ある一定レベルの医療を提供しているにも関わらず、亡くなったという結果をもって「予見可能性があった、注意義務違反だ」と事後に断定されてしまうのが頻発するようであれば、正直全員身体拘束するか家族につきっきりで看てもらうしか病院としては対応策がなくなります。せん妄なんてどんなに頭がクリアな方でも高齢者であれば手術や検査前後で一定数おきますし、体調不良時の意識障害なんて本当に誰でも十分に起きうる話です。

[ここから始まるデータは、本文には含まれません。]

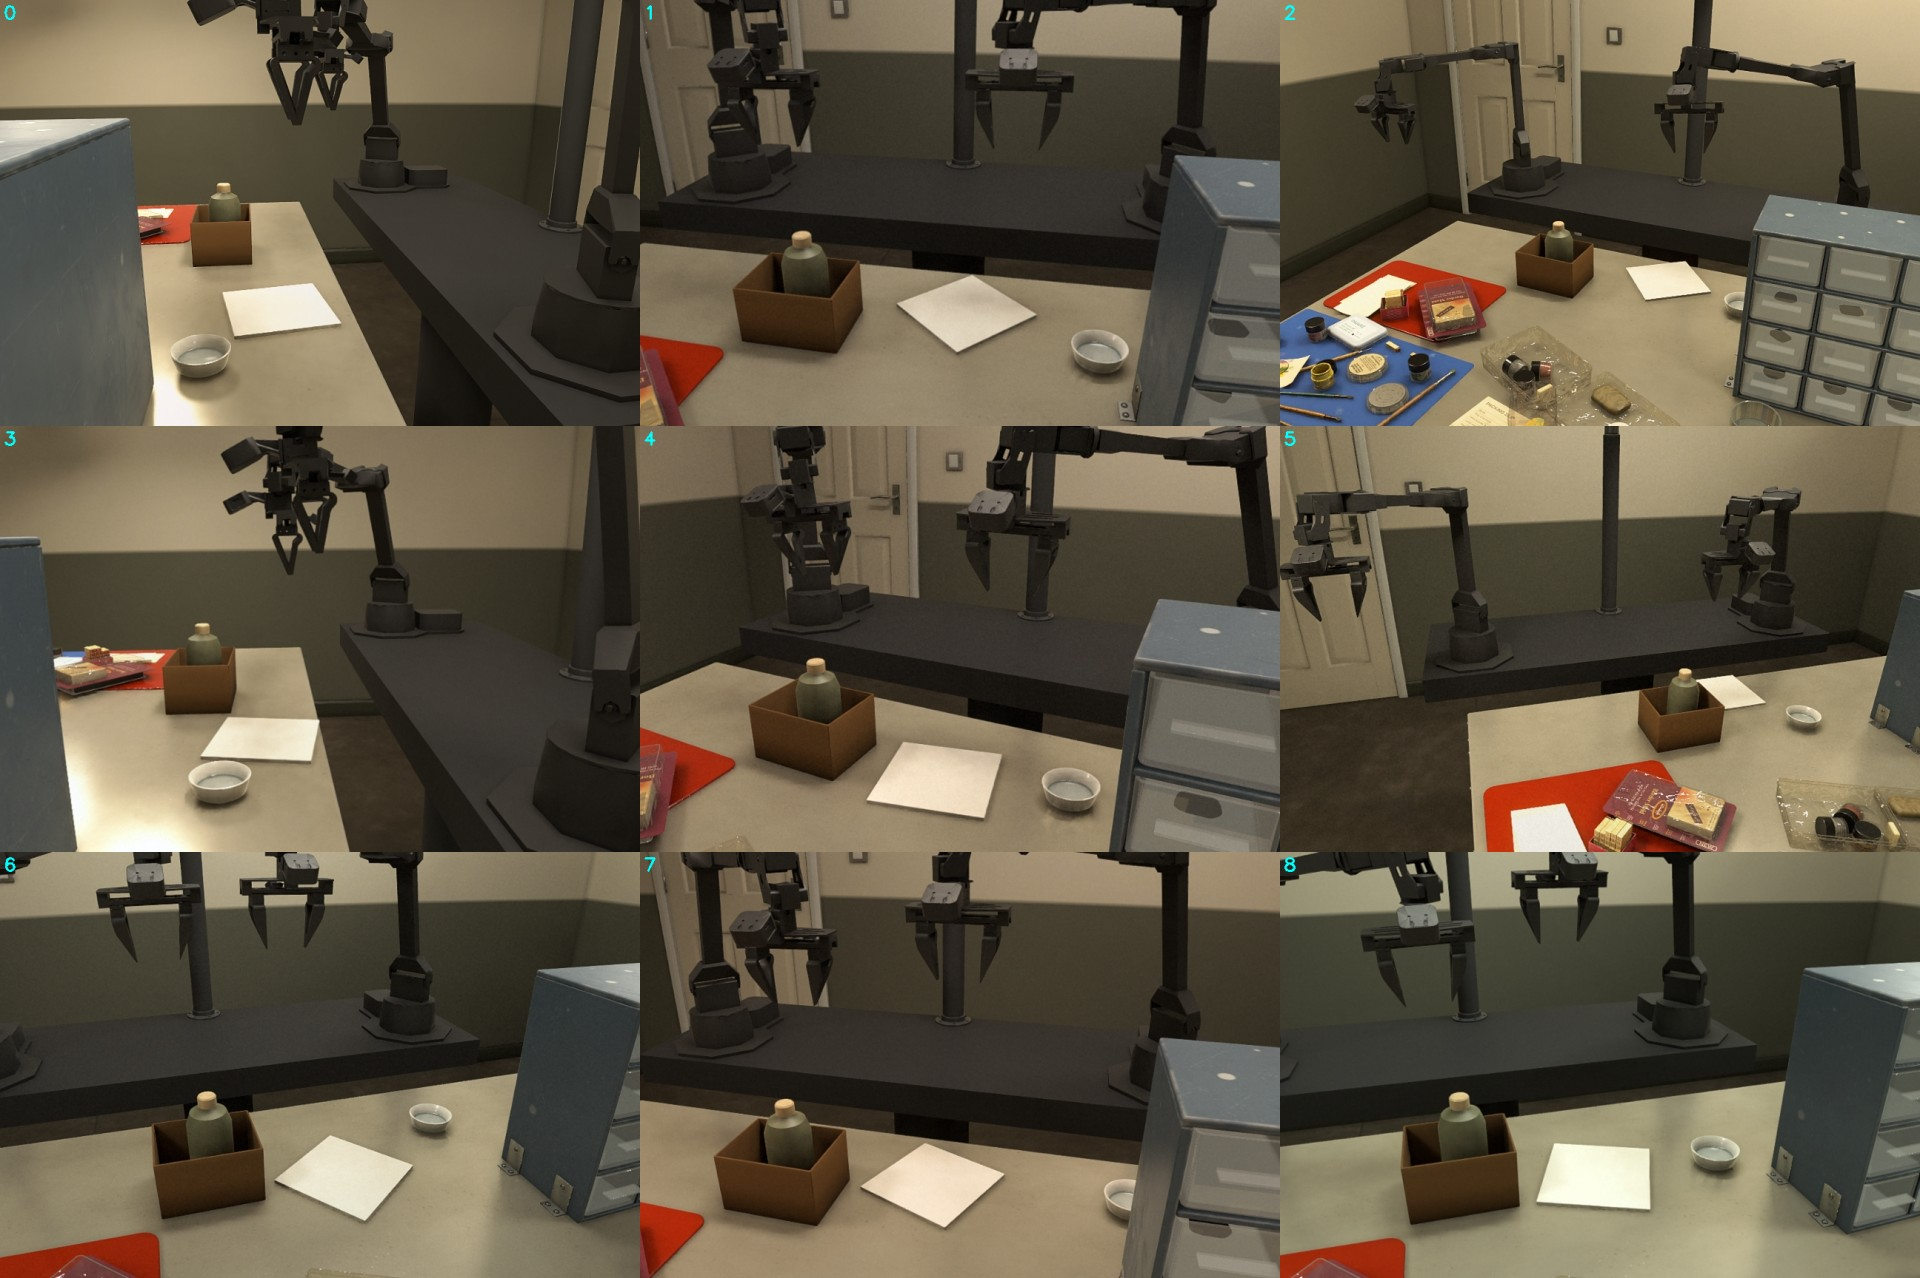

ICU入室するなら必ず身体抑制必須にするの?と言われれば臨床的な感覚としてはその必要性はないですが、本件の結果を鑑みて予見可能義務の見地から考えると今後は現実的にはほぼ完全抑制しなきゃいけなくなるのではないでしょうか?・・・・あと高齢者でもそうですよね。

結果として誤嚥リスクが高くなろうが獅子筋力低下が顕著に進み廃用リスクが高くなろうが、判例で出てしまった異常は病院や現場は対策しなきゃいけないですから大多数の国民や患者さんにとっては不利益をもたらす形になると思います。

 

弁護士の先生は本裁判の結果が医療全体、社会全体に及ぼす影響も考えて判決を下しているのでしょうか?医療における予見可能性、回避可能性などの注意義務はどのレベルまで医療者が責を負うべきなのでしょうか?

これから社会で働き手がさらに少なくなる中、医療現場はさらに過酷な人手不足、介護士不足、看護師不足とも戦わなければいけません。病院の注意義務違反、予見可能性、回避可能性違反の裁判が頻回に起こるようであればますます医療提供体制が貧弱化し現場が悪循環に陥ると思います。

医療者からの見方、弁護士からの見方、一般の方からの見方、もちろん全然違うと思います。が、社会全体の最適化を考えるという点からは同じ日本人として同じだと思っています。今後は社会全体のコンセンサスが必須ですね。

 

皆さんはどこまで医療機関の責任が問われるべきだと思いますか?よければご意見くださいね。